Now, police trucks drive directly into the crowd; the praying ends, the crowds scatter. Police shoot a man in the face with a tear-gas grenade, point-blank (later, video footage of him on the operating table shows up on YouTube, smashed teeth protruding from a hole where his mouth had been). The crowd panics, pursued by four trucks and the far end of the bridge is engulfed in smoke, and now flames, as somebody has torched a car.
It seems like game over, but it’s not. Soon the police are in full retreat, back across the bridge: the crowd has armed itself with traffic barriers and a tube-shaped metal kiosk, which they roll before them on its side like a tank. A water-cannon truck has been captured and the rioters turn this, too, into a moving barricade. The police beat a headlong, terrified retreat. If the crowd pursuing them look like football fans, that’s because many of them are: the ‘ultras’ of Zamalek Sporting Club.
Mahmoud, who I met in Tahrir Square a few weeks later, draped in the flag of Zamalek SC, was among them. ‘There was me and about four thousand others at Qasr al-Nil bridge,’ he recalled. ‘It was a beautiful feeling: to know that Egypt is finally free of all the corruption, the rule of the iron fist.’
The ‘ultras’—named after the notorious Italian football hooligan gangs—had organized for years in the face of police repression, at all big soccer clubs. The police accused the ultras of fostering terrorism and organized crime, and they, in turn, found ways of getting their banners, flares and weapons into the stadiums. They would meet up at pre-arranged venues, ready to fight each other and the cops. On 28 January they were initially summoned to go and smash the demonstration, says Mahmoud, in response to rumours that it was organized by foreign agents:
We came down to see what was the truth behind what the media had been telling us, and found it was all wrong. The club HQ kept telling us the protesters were traitors, foreigners, and urging the ultras to go down there and do something about it.
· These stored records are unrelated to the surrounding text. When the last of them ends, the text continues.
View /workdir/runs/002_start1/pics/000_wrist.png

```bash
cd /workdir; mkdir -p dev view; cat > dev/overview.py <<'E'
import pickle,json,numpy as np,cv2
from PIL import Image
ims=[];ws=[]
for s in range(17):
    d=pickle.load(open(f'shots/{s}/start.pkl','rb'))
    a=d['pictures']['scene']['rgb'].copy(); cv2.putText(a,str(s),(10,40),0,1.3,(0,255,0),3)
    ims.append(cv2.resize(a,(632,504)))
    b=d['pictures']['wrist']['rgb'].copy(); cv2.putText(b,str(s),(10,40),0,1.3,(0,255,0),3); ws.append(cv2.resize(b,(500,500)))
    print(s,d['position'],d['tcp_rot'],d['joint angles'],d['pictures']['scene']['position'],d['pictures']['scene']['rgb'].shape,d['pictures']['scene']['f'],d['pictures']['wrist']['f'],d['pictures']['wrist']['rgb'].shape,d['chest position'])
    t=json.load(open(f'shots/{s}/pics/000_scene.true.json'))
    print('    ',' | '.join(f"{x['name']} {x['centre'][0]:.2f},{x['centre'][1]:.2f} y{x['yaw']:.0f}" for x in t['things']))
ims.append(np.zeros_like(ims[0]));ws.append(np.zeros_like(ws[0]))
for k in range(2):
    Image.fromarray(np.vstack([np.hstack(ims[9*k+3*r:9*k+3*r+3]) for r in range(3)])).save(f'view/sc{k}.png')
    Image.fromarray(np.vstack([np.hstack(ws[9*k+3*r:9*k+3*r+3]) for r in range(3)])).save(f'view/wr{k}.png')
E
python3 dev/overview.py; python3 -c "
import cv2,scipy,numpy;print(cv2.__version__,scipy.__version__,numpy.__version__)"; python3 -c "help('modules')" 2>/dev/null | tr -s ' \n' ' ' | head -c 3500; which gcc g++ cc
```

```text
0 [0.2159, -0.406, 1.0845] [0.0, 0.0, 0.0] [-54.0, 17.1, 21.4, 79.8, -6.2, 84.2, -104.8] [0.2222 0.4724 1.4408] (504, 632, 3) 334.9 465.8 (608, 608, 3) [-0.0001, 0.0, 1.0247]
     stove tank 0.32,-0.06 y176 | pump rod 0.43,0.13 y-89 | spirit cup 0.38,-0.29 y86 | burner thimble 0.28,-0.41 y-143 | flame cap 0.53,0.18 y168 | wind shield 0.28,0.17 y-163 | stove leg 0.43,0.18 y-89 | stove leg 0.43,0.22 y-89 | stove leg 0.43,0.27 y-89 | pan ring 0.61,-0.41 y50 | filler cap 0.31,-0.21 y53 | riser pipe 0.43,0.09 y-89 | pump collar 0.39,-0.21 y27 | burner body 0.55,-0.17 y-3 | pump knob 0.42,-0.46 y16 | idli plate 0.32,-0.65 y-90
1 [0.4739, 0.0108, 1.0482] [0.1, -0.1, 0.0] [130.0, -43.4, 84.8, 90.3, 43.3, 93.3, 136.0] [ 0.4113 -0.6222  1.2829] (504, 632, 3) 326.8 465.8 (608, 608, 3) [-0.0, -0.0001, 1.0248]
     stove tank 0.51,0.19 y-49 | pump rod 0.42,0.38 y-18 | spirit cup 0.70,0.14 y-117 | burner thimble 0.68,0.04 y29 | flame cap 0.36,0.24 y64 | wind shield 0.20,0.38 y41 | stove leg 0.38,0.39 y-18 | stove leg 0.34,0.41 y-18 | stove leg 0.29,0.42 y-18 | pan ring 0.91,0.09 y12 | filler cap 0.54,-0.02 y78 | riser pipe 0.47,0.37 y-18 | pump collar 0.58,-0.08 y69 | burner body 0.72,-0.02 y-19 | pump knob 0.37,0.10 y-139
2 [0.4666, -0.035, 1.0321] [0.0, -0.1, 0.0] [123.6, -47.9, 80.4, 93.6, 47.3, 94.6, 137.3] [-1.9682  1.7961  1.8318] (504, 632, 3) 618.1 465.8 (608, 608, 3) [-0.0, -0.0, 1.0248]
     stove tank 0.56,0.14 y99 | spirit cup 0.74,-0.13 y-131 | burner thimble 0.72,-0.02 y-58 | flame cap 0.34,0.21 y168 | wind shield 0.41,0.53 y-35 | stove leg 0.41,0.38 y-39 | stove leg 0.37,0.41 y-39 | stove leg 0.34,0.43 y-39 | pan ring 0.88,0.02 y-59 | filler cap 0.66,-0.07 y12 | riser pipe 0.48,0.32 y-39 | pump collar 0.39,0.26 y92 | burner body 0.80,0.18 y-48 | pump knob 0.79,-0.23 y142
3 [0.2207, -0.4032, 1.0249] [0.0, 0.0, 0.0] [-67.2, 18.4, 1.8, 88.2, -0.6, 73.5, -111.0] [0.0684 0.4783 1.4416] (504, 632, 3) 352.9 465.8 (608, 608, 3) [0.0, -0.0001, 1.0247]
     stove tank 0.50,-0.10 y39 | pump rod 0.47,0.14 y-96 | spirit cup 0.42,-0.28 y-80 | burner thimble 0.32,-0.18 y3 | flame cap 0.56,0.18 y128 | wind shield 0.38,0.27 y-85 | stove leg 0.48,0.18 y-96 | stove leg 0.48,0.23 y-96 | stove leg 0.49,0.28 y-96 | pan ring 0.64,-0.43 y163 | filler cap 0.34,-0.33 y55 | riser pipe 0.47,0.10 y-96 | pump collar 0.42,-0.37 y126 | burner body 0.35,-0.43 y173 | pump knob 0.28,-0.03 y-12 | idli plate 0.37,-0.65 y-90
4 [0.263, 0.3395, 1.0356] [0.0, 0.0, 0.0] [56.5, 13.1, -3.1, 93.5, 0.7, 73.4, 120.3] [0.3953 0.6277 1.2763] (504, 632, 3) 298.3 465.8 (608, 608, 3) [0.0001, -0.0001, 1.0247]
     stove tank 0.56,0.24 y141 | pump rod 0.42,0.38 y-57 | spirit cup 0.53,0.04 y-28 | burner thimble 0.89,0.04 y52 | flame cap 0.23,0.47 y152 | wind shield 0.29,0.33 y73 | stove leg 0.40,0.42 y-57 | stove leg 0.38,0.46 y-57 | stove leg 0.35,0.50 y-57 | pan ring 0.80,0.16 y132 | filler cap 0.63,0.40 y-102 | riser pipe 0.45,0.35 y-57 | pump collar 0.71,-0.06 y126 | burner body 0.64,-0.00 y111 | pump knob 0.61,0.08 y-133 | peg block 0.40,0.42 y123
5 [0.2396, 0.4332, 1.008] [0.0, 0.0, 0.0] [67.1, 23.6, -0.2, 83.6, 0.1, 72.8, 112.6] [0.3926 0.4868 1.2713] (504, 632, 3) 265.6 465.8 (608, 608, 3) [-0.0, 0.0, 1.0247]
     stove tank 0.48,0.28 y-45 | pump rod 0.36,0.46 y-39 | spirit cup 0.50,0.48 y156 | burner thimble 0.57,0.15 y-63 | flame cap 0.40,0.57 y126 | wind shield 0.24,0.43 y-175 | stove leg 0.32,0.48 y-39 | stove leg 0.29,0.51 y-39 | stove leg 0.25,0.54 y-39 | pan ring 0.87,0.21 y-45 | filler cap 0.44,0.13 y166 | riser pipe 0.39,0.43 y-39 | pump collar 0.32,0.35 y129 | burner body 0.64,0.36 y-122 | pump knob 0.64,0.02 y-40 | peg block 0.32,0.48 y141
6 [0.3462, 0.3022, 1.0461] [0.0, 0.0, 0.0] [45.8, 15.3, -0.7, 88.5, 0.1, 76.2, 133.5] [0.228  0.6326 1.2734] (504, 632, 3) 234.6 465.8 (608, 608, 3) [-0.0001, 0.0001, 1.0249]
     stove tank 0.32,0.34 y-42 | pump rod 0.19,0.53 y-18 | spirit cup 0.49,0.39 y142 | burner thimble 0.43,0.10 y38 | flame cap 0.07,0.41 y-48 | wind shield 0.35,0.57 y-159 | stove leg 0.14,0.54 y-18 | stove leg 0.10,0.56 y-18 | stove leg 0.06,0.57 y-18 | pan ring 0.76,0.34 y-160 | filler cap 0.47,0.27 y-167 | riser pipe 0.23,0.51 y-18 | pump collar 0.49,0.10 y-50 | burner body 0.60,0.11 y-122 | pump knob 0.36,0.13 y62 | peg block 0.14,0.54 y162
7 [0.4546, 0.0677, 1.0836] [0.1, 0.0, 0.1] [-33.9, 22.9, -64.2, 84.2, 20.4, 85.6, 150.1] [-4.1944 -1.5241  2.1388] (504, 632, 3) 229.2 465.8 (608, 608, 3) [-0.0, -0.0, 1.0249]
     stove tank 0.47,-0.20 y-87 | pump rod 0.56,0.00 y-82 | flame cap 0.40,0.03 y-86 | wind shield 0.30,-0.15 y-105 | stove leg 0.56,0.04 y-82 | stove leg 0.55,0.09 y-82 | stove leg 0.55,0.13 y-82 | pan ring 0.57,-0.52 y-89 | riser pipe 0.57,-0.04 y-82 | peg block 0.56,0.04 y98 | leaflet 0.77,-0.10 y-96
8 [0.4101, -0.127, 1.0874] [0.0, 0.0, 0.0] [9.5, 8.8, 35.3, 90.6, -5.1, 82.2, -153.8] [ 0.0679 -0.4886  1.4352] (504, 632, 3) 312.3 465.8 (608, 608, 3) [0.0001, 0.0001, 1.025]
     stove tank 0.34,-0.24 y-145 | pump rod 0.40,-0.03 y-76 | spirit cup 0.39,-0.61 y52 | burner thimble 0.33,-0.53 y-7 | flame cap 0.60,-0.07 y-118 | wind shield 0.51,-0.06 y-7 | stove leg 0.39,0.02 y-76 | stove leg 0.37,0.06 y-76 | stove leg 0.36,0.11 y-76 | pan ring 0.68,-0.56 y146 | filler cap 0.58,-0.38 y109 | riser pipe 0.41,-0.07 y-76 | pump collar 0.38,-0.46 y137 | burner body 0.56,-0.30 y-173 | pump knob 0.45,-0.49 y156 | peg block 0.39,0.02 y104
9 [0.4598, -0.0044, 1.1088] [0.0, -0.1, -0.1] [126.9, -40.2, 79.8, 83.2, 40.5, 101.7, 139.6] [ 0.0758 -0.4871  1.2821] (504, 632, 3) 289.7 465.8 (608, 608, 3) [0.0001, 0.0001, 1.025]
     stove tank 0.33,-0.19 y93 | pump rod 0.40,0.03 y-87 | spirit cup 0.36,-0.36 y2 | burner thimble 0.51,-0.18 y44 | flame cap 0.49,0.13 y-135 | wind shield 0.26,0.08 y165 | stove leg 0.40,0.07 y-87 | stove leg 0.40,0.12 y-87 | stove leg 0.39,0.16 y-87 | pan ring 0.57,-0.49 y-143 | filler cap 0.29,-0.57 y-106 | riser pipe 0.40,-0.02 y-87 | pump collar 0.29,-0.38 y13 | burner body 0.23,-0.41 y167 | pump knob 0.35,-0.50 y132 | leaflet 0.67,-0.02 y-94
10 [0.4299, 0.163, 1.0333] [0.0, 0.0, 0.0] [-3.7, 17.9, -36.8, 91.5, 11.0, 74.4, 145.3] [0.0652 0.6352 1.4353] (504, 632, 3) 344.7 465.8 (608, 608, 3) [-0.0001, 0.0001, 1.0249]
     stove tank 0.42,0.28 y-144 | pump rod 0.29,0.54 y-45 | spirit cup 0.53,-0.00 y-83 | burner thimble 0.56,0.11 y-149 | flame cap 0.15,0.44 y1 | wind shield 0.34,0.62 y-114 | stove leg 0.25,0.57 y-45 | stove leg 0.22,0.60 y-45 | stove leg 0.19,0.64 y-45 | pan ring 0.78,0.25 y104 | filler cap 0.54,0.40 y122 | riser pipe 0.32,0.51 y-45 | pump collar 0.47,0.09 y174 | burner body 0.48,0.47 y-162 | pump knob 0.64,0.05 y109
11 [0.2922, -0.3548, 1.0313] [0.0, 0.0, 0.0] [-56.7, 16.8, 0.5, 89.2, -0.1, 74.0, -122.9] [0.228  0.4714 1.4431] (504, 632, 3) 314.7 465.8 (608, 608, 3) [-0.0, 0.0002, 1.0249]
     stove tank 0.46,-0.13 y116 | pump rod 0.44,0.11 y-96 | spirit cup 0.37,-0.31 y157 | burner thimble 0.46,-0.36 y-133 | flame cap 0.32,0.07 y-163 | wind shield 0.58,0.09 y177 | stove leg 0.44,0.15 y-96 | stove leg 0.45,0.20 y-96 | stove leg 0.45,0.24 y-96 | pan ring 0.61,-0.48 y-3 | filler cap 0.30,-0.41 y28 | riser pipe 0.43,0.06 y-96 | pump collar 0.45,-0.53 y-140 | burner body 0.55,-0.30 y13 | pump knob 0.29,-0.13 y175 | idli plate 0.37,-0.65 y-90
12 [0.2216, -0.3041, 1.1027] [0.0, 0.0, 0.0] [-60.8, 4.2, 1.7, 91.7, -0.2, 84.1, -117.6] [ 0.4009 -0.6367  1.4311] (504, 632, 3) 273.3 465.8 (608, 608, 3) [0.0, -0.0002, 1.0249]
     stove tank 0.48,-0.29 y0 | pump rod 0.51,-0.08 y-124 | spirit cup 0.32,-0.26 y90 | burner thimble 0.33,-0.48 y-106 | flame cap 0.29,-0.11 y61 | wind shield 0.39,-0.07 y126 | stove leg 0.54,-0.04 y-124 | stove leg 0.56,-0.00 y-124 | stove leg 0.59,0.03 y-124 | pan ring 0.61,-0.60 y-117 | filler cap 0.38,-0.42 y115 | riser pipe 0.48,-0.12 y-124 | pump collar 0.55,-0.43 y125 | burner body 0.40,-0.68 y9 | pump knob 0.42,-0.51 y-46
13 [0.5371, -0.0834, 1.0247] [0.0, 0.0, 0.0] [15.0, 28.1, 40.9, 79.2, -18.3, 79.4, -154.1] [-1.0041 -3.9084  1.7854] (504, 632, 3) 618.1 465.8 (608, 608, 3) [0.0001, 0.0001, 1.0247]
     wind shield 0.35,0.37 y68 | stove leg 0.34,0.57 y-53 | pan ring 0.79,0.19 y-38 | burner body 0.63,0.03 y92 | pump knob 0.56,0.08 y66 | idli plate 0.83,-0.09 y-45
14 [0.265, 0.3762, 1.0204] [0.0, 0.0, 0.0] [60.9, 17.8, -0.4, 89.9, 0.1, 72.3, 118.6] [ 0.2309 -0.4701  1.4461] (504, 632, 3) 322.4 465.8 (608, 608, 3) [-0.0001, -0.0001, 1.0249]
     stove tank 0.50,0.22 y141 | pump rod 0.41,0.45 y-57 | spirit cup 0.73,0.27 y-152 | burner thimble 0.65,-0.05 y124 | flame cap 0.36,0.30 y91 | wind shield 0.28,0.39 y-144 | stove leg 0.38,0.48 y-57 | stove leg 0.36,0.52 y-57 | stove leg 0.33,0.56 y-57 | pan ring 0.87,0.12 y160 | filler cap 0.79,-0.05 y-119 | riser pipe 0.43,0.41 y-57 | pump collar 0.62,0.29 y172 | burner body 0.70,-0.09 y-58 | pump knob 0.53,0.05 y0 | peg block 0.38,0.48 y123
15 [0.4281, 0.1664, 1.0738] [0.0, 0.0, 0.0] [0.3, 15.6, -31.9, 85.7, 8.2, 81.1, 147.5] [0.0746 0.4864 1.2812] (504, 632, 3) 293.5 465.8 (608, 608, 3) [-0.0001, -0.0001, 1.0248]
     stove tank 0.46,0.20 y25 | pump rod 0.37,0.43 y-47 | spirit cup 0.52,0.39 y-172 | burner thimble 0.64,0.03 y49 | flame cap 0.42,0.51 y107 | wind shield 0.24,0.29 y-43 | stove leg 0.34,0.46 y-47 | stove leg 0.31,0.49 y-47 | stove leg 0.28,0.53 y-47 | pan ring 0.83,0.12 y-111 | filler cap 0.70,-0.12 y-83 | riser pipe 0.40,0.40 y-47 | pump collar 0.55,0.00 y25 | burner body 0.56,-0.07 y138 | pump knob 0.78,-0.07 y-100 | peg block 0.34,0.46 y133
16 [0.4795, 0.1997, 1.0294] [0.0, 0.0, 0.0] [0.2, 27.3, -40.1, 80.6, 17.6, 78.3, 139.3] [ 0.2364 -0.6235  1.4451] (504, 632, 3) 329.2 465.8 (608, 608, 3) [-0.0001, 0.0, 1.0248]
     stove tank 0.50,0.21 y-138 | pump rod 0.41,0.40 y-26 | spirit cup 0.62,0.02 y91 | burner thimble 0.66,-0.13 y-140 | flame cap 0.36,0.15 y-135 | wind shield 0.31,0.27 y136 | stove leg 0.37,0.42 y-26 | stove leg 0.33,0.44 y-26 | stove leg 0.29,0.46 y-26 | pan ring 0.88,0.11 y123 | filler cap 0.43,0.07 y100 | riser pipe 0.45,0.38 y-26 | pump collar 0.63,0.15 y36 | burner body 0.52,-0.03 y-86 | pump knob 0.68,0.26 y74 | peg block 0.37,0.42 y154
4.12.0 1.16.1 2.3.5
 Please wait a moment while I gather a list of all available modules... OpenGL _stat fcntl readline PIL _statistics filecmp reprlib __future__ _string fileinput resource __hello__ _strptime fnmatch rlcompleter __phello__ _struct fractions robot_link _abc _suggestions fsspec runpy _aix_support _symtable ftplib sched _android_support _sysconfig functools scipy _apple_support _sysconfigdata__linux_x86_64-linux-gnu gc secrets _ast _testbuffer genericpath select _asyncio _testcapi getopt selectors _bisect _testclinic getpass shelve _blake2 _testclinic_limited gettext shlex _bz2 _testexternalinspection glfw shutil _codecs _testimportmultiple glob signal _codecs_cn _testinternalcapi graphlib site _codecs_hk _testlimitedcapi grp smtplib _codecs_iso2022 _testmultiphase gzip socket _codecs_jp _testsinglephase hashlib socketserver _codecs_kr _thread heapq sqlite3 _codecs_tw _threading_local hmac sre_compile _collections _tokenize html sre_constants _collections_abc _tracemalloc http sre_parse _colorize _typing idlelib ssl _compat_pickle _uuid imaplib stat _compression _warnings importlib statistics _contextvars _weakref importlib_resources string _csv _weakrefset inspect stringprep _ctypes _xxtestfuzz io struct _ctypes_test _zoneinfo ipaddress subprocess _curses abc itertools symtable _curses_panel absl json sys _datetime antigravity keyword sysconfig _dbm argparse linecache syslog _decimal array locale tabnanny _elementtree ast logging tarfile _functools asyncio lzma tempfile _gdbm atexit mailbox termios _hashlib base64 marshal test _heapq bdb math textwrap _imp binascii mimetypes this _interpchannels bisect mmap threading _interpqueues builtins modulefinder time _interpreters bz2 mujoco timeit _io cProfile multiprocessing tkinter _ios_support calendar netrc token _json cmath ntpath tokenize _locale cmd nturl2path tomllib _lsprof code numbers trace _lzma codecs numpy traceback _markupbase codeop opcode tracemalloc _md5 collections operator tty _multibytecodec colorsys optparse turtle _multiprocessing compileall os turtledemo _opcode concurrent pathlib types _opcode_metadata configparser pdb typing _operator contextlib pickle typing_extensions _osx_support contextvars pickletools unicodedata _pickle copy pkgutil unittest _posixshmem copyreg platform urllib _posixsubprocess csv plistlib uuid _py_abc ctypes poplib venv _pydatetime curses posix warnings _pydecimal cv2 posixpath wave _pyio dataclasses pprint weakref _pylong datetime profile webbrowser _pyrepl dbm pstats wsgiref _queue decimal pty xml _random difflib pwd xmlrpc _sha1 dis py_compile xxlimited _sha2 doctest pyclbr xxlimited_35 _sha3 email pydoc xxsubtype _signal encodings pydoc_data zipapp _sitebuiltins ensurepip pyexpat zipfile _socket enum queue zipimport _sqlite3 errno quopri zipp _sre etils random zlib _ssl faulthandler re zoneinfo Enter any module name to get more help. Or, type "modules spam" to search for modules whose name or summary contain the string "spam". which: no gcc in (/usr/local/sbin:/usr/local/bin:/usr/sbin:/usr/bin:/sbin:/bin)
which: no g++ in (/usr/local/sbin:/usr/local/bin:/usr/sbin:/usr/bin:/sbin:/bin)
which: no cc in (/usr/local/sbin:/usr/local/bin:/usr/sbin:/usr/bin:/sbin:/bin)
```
But when we got there, to Tahrir, we formed our own opinion: we bonded with the protesters and became part of them.
Ultras from rival club al-Ahly also joined in the fighting. By the end of the day numerous police cars had been torched, the headquarters of Mubarak’s National Democratic Party was on fire, and protesters controlled Tahrir Square.
He’s thin, Mahmoud, with a cheeky smile poking out from beneath his red-and-white Zamalek scarf. He says: ‘Why don’t you ask me about football?’ So I throw him some inane question about Zamalek’s position in the league. He chuckles: ‘Since the revolution I’ve been neglecting football hooliganism for a bigger cause: the revolution. I can speak for both myself and every ultra. We all have.’
A soft coup
On 29 January, with several hundred protesters killed across Egypt, the demonstrators forced the riot cops of the Central Security to vacate the streets; the ordinary police force withdrew too, in a calculated tactic to promote lawlessness. Army units were positioned at strategic points, but having refused an order from the interior ministry to use live ammo on the demonstrators, they took no part in the maintenance of law and order. All across Cairo, neighbourhoods responded by creating vigilante squads armed with clubs and small firearms. The main aim of these groups was to fend off the baltagiya—essentially a network of civilian thugs paid and organized by the police to carry out such beatings, rapes and tortures as are necessary to pacify a city of 22 million people without rights or decent livelihoods.
The moment was essentially a soft coup by the army against the parts of the regime loyal to Mubarak, but at the same time it created ‘fragmented power’ on the streets: not so much the ‘dual power’ of Marxist theory, but the kind of deconstructed power we saw taking shape in the vacuum left by Hurricane Katrina and would see, at isolated moments, in Greece and London later in 2011.